Foreigner in her own land

Being a third-culture kid at SPU

Haley Blain, Guest Writer

(Courtesy of Haley Blain)

I am a third-culture kid.

A third-culture kid is a person who is born into one culture but is raised in a different one. I was born in America, but I was raised in China from age 8-14. My family moved because my dad had a job opportunity open up in Shanghai and my parents felt that they were being called to live internationally. Transitioning back to my home culture after being away was a unique challenge because, although I might not look like a foreigner, I have been absent from my home culture for years.

Past photos reflect Haley’s time when she lived in Shanghai. (Courtesy of Haley Blain)

When people look at me, they see a white, American girl who is from Los Angeles and now goes to school in Seattle. None of that is incorrect, yet it leaves out the biggest, dearest parts of me. I can blend in. My speech, clothes and demeanor all support this identity. I know a lot of pop-culture references and I can share stories about nostalgic TV shows or music.

What people don’t know is that I watched Good Luck Charlie from a pirated DVD sitting on the couch of my 19th-floor apartment in Shanghai. What people don’t know is that I listened to most early 2000s pop music via “QQ Music” which is a free music app popular in China. What people don’t know is that I’ve been to an international school, homeschool co-ops and bilingual schools, but up until my freshman year of high school I had never attended public school in America.

While I could relate and even contribute to the conversations with my peers, I felt alone. Here I am completely ‘normal’ on the outside, yet am full of memories and experiences no one around me shares.

I have moved nine times in my life. The weight of moving that much did not hit until my most recent move to Seattle for college. I was envious of my new college friends that have grown up in the same city or home their entire lives. My feelings of being a foreigner in my own country have never been this strong.
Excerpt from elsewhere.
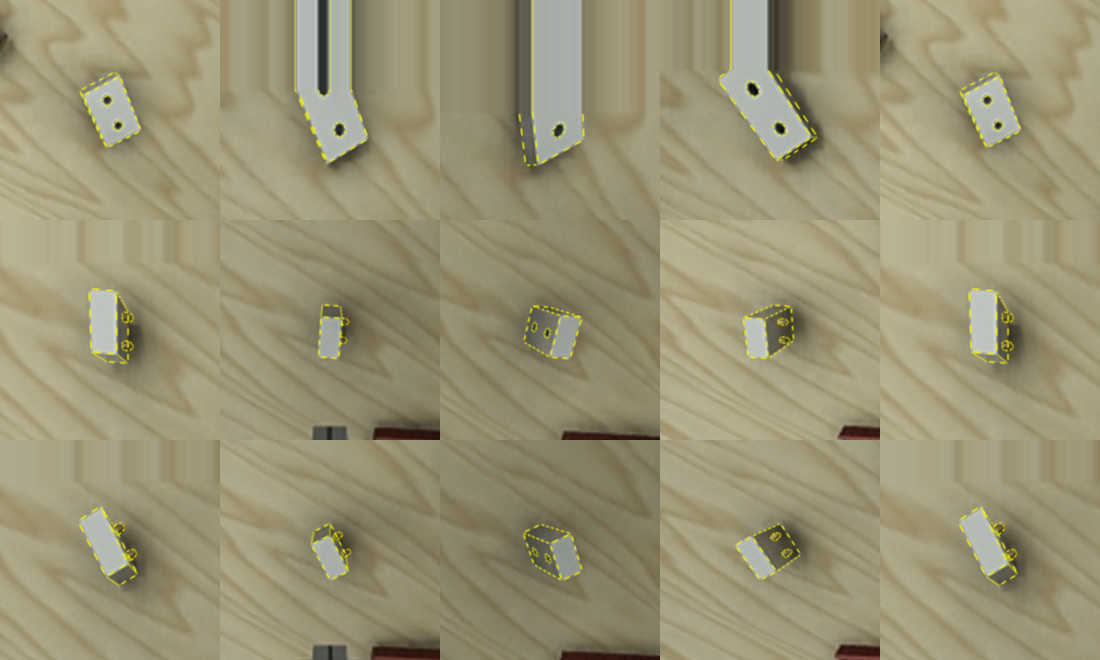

I thought that talking about my time in China would help combat this feeling of loneliness. Yes and no. While some people meet me with kind questions and genuine interest, I have also been met with rude or racist comments about China or even a glazed overwhelmed look that shows that they don’t know what box to put me in and that they don’t even want to do the work to understand my experience.

Over winter break, I grieved this feeling of displacement and bewilderment. I unpacked the fact that there were layers to my pain, as there always is. Because it wasn’t just that I didn’t get to have a stable idea of what home was, but it was the fact that I have transferred school so many times that my engagement with hobbies and extracurriculars are far from what is viewed as normal in America. For instance, I have never played a sport because the opportunity never arose in China. Playing sports seems to me like a huge part of American childhood that I missed out on. It was also the fact that I’ve moved so many times and lived so far from family that my relationships are not the same as my peers.

I have a few friends I met in China that I consider best friends, but in terms of when I entered into high school, I knew no one. When I go home for breaks it is a little lonely because I do not have friends that I have known my whole life or grown up alongside. My closest friends live thousands of miles away.

To put it bluntly, my social capital, in the American sense, is weak. Nothing about me is traditional and here I found myself in college with the most traditionally American friend group I had ever had – ‘traditional’ in the sense that they all had lived in one place their whole lives and engaged in white American culture. In high school, most of my friends were people of color. I think because we could all understand the experience of having multicultural lives. I want to be clear that since I am white I engage a lot with white American culture, but have this third-culture experience blended in with it.

As all of this became apparent to me, I felt the need to process my international childhood. I now know that I value diverse friendships because it ministers to the third-culture side of me. As I move forward I am going to try to be more intentional about cultivating diverse friendships so that I don’t have to feel so alienated here at SPU. I plan to check out the clubs for international students and spend more time with the few people I know who have lived internationally.

If you are a fellow TCK, an international student or someone who has moved around a lot, know that you are not alone. I think it’s therapeutic to have friendships that acknowledge all sides of a person. To spend time fretting over the things we wish happened or the things we cannot change points us backward and not forwards. Everyone’s experience is unique and we all have something to contribute. Instead of viewing experiences as what separates us, try looking at them as the areas where we have something of value to contribute that is desperately needed.